Determining the target percentile can require some complicated math. But calculators like this one at Calculator Soup can help as you consider what you’re currently paying your own employees in the role and where the new, highly talented hire might fit in. In the case of the engineering position, if you have six people in the role and two are making $100,000, two are making $120,000, one is making $130,000, and one is making $150,000, the 75th percentile would be $127,500, according to the calculator.

“It doesn’t mean that every single job in my company has to be at the 75th percentile, but if [bringing in top talent is the goal], then I have to really put my business plan to work that way,” said Dinkin.

6. Internal Equity

Internal equity is the metric used to measure what people in the same role are paid compared to employees in similar positions across an entire company. HR professionals should use this information to ensure pay equity — offering equal pay for equal work — and eliminate the historic practice of paying some individuals less based on their gender, race, or other protected class.
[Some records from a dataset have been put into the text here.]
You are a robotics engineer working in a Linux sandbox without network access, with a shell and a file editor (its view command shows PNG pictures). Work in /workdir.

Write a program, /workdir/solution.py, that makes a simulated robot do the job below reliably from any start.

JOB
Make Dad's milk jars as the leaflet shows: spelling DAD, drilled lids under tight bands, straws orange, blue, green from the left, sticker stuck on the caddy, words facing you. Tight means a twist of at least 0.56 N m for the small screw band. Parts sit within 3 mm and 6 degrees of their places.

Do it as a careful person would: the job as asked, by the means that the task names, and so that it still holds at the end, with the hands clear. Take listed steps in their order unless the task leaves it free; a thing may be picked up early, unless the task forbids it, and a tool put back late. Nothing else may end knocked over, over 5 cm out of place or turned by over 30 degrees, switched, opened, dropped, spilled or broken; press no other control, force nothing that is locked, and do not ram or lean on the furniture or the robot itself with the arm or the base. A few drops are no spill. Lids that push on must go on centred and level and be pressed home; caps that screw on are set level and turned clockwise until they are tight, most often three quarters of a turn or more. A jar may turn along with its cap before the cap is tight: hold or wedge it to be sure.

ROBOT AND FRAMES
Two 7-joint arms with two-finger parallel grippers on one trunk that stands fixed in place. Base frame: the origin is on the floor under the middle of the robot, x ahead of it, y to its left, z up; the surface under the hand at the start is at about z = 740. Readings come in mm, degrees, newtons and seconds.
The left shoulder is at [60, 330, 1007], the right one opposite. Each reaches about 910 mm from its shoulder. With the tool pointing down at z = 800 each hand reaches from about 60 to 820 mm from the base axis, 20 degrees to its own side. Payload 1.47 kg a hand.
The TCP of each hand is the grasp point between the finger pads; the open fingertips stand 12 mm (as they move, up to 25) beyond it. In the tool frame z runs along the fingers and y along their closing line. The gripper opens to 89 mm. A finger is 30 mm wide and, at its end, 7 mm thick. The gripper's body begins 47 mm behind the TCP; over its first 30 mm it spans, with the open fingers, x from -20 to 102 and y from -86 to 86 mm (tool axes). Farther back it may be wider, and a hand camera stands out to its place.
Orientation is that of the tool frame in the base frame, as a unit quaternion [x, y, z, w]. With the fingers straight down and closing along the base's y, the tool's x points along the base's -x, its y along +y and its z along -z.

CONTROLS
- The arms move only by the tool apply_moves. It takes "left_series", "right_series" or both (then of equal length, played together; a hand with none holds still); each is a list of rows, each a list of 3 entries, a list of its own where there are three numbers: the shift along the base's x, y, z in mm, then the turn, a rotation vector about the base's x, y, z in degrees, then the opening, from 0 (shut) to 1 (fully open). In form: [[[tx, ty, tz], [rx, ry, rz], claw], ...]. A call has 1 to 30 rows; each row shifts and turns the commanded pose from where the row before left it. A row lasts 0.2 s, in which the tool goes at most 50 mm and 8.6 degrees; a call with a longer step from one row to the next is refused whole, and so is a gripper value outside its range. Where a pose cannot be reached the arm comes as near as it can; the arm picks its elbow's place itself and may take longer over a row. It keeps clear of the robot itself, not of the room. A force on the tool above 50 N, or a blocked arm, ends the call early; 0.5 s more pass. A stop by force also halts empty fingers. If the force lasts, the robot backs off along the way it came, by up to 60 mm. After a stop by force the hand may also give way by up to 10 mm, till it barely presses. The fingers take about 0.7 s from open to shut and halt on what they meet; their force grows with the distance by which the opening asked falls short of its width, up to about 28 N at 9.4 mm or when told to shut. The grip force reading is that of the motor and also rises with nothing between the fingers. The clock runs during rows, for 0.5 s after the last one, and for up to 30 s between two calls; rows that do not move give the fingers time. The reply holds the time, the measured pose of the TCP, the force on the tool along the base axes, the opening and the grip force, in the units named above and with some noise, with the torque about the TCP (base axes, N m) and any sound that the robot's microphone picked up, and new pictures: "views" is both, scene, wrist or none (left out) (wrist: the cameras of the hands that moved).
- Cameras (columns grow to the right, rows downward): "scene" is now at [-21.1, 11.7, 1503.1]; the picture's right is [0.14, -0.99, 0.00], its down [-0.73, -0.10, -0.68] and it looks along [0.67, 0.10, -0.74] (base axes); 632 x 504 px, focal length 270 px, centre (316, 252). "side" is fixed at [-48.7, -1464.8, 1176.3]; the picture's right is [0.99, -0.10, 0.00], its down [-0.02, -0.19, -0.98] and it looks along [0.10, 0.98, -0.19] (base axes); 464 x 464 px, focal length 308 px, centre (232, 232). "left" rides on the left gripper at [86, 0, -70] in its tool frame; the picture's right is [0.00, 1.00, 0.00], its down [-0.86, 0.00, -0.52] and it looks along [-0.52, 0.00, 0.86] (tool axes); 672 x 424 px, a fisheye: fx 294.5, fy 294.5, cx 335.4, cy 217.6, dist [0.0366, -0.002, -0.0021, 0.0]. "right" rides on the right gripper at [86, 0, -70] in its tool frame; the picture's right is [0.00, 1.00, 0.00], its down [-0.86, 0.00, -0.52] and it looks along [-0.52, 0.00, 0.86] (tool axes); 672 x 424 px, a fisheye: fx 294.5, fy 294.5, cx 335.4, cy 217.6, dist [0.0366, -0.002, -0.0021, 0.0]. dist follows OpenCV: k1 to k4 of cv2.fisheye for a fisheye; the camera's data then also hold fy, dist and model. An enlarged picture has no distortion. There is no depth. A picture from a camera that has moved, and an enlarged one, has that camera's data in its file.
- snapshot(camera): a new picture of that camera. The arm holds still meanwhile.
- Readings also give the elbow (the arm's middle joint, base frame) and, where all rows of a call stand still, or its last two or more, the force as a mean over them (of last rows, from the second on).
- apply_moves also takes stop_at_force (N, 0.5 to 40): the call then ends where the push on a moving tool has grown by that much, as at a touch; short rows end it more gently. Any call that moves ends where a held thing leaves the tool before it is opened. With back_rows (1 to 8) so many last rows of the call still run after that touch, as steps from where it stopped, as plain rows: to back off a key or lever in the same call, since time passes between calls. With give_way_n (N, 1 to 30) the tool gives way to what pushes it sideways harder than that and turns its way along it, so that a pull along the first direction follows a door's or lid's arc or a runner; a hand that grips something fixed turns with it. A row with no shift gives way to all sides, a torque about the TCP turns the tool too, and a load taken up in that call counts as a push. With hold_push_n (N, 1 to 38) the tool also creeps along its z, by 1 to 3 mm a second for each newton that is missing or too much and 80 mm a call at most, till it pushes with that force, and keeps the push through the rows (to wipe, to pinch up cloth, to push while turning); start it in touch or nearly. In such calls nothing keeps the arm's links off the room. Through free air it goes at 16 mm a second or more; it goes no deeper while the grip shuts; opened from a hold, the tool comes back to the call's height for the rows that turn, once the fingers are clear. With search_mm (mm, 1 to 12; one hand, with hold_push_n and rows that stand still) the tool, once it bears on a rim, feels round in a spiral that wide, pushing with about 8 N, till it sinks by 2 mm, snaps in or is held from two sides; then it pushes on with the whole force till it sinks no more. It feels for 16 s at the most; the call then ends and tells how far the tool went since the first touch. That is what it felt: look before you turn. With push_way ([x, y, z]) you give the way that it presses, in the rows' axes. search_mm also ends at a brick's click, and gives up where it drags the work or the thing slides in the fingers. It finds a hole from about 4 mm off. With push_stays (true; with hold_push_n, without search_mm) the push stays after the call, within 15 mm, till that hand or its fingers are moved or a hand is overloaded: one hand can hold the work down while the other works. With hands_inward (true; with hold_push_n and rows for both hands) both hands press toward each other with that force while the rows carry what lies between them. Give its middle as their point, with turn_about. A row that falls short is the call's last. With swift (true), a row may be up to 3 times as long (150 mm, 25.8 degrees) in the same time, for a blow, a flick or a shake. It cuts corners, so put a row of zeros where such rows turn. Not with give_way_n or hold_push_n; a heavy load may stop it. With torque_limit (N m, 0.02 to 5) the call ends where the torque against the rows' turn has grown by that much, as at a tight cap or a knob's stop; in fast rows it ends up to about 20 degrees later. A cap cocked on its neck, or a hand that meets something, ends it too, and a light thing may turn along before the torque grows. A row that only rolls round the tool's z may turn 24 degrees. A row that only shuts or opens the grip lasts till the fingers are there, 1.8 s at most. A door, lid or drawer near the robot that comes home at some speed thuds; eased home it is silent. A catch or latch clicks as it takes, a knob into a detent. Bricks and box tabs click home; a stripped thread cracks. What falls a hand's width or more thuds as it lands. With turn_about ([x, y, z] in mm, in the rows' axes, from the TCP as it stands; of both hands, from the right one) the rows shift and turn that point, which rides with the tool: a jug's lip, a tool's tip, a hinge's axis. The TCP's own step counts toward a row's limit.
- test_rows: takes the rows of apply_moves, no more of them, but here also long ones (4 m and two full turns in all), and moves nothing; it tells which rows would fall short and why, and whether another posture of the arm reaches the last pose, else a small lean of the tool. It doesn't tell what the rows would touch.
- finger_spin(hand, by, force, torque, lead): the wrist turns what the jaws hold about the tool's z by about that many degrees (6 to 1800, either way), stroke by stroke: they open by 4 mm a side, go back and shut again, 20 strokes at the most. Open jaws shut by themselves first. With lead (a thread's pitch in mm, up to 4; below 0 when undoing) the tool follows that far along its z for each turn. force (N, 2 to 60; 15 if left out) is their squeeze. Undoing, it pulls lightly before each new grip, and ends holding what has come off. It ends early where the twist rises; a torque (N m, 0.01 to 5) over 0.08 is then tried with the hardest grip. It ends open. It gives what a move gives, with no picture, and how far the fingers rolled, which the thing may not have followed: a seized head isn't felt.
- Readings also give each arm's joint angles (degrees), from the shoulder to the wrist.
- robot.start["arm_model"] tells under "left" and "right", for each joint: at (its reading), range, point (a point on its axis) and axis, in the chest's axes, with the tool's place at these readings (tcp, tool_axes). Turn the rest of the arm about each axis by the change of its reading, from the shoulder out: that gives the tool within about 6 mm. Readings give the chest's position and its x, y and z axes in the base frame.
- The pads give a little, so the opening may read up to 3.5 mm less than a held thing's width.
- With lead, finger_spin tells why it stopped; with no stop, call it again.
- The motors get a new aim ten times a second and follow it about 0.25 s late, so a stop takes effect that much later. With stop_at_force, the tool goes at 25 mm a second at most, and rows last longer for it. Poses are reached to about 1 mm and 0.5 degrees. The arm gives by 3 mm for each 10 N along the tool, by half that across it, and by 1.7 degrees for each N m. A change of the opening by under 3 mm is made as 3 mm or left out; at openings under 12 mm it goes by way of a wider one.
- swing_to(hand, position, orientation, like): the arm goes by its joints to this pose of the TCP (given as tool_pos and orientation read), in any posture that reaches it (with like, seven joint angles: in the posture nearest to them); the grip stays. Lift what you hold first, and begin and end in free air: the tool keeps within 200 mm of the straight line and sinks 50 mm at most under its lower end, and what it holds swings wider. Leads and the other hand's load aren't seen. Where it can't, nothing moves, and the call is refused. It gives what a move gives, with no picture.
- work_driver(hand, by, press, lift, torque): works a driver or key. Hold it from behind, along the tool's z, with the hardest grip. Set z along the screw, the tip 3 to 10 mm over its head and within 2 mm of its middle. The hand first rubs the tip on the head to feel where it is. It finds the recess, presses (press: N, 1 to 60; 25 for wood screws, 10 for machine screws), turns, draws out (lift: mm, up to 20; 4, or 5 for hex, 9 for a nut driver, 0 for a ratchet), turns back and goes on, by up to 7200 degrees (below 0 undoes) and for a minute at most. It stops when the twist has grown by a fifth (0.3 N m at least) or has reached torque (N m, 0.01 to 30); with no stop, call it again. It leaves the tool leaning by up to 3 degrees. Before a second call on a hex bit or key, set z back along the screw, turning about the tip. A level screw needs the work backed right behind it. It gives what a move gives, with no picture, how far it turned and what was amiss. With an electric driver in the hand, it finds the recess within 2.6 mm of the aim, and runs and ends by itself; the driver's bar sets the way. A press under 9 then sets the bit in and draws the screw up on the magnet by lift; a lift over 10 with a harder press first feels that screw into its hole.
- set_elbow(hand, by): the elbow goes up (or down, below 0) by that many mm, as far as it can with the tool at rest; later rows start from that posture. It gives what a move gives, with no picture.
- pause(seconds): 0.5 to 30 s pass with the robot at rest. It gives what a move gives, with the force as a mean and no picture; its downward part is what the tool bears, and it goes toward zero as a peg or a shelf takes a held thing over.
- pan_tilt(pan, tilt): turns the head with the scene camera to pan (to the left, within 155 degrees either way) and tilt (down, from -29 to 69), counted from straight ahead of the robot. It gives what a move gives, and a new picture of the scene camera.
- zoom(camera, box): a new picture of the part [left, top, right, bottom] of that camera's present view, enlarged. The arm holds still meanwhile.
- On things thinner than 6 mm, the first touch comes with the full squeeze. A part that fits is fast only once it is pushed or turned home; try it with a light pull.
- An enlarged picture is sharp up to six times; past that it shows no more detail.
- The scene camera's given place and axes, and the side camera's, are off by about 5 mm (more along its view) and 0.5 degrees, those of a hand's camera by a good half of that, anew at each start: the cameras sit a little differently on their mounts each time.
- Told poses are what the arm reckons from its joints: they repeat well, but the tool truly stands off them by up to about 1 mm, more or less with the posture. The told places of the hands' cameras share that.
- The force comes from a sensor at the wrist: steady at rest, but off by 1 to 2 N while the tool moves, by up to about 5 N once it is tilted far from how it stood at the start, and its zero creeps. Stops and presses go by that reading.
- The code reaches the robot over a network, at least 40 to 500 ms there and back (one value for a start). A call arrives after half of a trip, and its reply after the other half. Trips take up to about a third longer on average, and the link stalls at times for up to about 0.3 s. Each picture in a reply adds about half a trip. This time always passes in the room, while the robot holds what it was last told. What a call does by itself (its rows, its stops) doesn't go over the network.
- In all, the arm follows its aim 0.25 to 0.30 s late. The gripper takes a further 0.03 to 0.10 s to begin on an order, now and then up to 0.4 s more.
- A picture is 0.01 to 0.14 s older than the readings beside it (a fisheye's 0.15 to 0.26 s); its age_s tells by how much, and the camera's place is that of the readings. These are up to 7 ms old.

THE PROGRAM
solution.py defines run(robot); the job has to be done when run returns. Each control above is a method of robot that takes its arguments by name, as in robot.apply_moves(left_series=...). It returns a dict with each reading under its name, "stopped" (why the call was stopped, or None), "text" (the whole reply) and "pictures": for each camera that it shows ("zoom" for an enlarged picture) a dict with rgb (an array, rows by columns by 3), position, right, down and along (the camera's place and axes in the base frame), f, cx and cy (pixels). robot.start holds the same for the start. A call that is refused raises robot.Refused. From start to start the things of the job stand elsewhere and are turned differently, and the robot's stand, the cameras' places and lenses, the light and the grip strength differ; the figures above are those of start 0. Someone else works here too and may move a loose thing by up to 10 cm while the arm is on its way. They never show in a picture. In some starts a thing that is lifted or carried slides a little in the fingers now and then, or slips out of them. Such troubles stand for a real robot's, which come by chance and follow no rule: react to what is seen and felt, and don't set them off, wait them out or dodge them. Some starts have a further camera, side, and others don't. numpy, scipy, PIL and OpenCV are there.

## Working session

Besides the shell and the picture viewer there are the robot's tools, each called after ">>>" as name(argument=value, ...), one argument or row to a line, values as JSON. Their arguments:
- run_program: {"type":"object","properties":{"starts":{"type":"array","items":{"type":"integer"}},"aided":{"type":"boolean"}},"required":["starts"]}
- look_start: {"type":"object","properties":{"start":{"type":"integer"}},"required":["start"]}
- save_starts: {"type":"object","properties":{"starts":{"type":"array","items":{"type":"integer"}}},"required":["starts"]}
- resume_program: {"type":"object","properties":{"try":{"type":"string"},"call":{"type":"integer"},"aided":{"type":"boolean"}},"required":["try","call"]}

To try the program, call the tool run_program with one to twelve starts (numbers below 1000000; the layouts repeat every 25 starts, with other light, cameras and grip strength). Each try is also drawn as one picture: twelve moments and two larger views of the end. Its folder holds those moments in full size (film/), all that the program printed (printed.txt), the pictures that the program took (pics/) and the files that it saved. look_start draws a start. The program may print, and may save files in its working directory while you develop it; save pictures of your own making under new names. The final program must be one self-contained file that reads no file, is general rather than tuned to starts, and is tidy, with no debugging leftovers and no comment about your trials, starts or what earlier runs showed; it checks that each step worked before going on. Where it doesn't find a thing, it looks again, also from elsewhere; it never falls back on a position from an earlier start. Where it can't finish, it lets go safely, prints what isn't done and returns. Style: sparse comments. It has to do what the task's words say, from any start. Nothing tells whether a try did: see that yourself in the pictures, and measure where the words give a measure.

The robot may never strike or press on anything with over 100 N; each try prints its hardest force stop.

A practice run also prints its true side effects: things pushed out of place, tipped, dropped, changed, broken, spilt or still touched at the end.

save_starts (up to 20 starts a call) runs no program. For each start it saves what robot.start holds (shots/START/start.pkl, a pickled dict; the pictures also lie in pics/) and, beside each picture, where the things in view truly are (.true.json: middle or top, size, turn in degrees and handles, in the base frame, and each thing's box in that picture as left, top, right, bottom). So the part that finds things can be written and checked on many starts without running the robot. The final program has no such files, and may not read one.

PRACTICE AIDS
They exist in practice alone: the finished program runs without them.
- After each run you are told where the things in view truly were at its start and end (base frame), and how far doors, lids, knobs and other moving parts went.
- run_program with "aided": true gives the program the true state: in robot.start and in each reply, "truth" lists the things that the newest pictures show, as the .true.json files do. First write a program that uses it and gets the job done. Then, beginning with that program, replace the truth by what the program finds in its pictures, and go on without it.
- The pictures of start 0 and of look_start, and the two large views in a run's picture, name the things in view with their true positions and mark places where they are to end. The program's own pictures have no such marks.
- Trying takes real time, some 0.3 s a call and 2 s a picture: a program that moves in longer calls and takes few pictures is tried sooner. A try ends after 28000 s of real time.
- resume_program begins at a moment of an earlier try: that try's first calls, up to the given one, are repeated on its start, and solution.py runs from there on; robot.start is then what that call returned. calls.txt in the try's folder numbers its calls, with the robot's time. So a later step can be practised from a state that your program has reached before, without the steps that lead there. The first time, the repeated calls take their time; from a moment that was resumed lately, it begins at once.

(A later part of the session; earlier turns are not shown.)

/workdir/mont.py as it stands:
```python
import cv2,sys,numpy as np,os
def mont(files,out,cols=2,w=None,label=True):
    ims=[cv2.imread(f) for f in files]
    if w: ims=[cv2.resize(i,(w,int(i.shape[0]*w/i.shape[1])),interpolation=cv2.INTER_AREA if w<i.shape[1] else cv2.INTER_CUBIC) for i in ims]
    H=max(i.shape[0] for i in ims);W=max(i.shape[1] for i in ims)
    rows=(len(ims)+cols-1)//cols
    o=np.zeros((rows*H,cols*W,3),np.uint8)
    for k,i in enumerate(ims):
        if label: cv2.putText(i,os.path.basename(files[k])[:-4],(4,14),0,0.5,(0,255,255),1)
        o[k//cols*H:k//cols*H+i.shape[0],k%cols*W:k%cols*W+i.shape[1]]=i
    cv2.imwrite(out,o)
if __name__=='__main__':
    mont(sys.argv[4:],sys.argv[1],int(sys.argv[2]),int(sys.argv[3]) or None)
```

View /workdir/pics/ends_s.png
Calculating internal equity allows employers to uncover and resolve discriminatory pay practices and demonstrate that their pay practices are fair.
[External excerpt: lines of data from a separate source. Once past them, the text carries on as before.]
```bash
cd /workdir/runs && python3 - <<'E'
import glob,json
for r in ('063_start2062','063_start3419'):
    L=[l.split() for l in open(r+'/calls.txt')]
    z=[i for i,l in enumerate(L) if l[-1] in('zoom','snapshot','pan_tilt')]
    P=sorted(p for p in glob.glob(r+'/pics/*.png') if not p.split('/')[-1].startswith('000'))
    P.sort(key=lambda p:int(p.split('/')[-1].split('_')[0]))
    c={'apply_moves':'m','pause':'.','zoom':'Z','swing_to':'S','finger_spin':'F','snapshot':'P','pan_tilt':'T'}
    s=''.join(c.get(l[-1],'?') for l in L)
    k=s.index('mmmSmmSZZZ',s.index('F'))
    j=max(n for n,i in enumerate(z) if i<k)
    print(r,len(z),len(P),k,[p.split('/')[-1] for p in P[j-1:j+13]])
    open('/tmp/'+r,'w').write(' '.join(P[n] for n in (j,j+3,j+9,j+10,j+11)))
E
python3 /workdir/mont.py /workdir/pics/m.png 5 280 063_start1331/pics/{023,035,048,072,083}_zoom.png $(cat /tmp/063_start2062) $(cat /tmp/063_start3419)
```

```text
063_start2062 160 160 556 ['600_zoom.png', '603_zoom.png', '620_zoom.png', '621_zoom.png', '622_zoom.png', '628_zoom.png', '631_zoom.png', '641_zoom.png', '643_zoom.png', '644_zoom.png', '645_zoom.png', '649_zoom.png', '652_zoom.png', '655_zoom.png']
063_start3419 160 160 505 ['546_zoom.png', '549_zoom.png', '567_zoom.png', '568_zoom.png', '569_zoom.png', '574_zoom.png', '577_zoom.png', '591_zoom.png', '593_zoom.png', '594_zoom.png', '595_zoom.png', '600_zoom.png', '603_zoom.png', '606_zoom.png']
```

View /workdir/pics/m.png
“My pay practices cannot discriminate against a protected class,” Dinkin said. “So, I, as an employer, better be able to say, if ever challenged, that I can defend my pay practices.”

Calculating internal equity requires audits, an HR-led process that should happen every few years, wrote consultant Amii Barnard-Bahn in an article in the Harvard Business Review. Especially for larger-sized organizations, she recommended hiring auditors to analyze the data, identify any issues, and work on remediation. This is called a pay equity audit, or PEA, and there are companies and consultancies that specialize in this.

As you dive into compensation metrics, it’s important to remember that employee salaries shouldn’t be your sole focus as you search for ways to boost workforce engagement and retention. Especially now, as the COVID-19 pandemic continues, company culture — the shared values and activities that bind a company’s employees together — is key, said John Millen, Managing Partner of the Millen Group, an independent employee benefits firm. People are no longer basing employment decisions on simply who will pay top dollar. They want to land where they feel valued. Said Millen: “Salary is important, but it’s not the most important thing.”